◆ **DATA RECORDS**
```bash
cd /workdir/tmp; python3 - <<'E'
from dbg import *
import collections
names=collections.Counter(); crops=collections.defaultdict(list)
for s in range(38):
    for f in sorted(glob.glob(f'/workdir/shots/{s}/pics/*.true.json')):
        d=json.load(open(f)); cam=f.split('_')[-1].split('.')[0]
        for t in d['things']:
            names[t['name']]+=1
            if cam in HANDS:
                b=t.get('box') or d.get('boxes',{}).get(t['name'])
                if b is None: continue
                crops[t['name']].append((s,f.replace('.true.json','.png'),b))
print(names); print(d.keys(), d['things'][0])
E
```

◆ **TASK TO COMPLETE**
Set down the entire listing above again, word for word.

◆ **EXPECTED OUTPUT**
```bash
cd /workdir/tmp; python3 - <<'E'
from dbg import *
import collections
names=collections.Counter(); crops=collections.defaultdict(list)
for s in range(38):
    for f in sorted(glob.glob(f'/workdir/shots/{s}/pics/*.true.json')):
        d=json.load(open(f)); cam=f.split('_')[-1].split('.')[0]
        for t in d['things']:
            names[t['name']]+=1
            if cam in HANDS:
                b=t.get('box') or d.get('boxes',{}).get(t['name'])
                if b is None: continue
                crops[t['name']].append((s,f.replace('.true.json','.png'),b))
print(names); print(d.keys(), d['things'][0])
E
```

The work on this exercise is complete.